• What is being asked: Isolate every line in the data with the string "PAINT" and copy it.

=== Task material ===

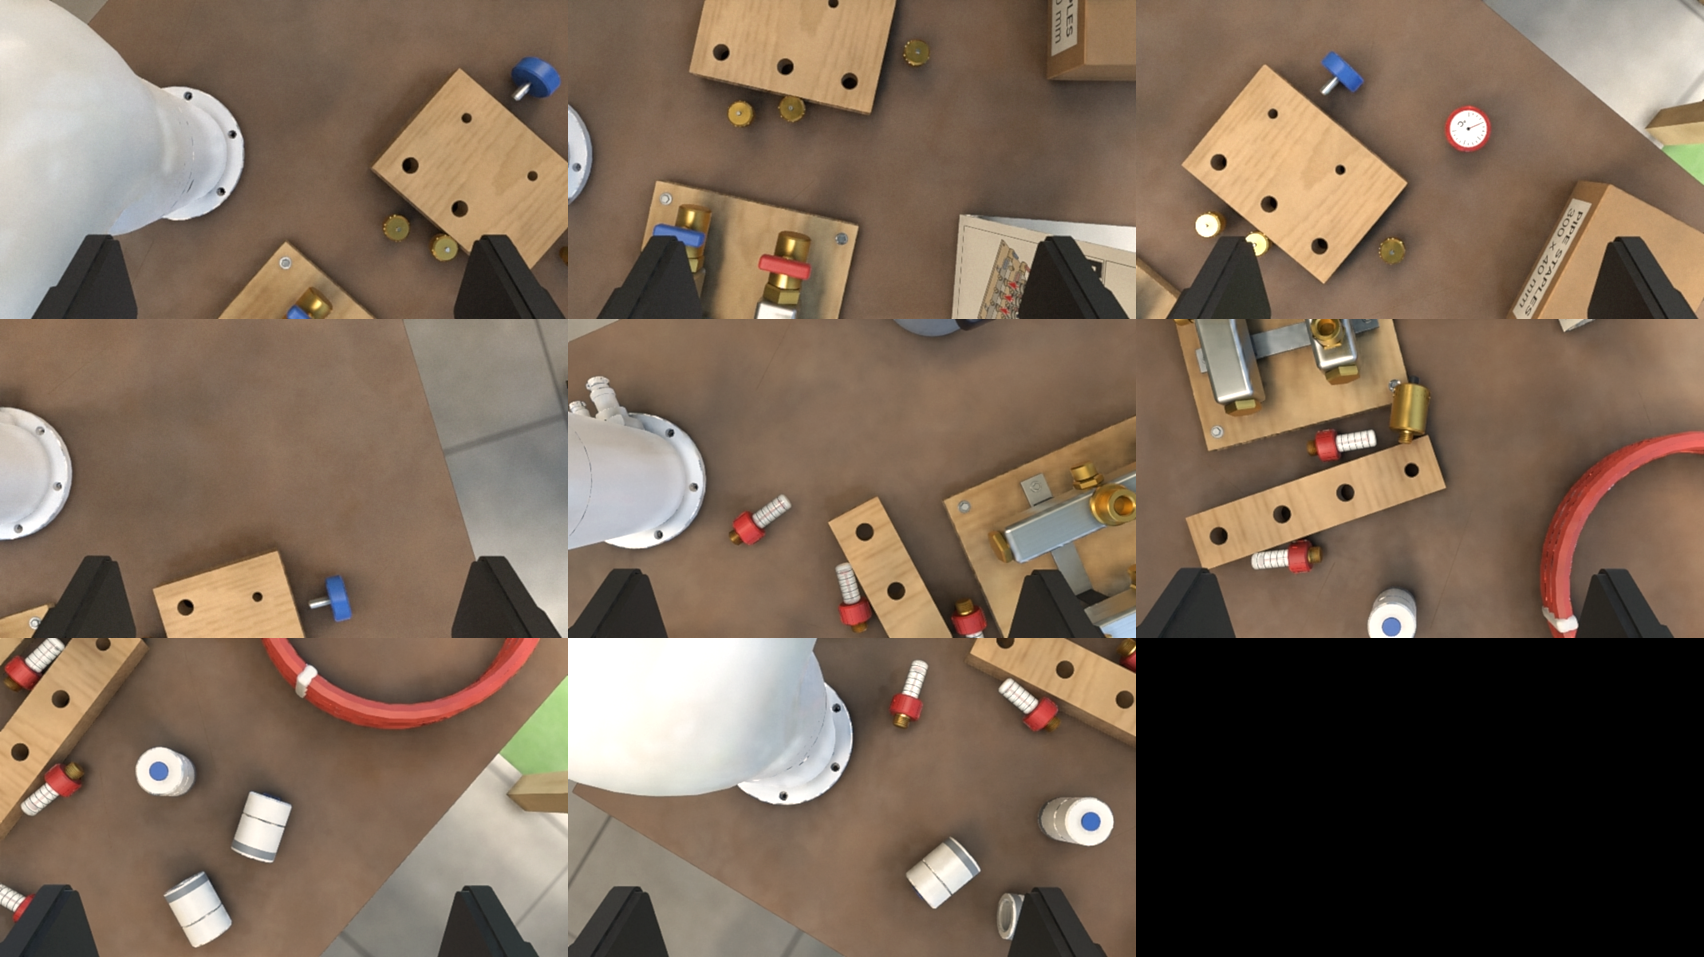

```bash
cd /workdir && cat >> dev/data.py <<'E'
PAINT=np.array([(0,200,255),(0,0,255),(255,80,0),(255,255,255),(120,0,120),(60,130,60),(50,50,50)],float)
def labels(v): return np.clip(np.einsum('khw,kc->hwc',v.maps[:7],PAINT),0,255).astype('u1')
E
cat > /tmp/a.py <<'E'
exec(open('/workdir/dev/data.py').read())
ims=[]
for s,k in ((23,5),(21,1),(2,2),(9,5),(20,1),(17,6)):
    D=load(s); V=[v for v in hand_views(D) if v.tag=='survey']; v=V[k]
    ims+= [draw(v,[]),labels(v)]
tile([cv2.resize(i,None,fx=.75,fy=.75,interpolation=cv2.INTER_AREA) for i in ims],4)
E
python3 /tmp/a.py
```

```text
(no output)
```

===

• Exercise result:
PAINT=np.array([(0,200,255),(0,0,255),(255,80,0),(255,255,255),(120,0,120),(60,130,60),(50,50,50)],float)
def labels(v): return np.clip(np.einsum('khw,kc->hwc',v.maps[:7],PAINT),0,255).astype('u1')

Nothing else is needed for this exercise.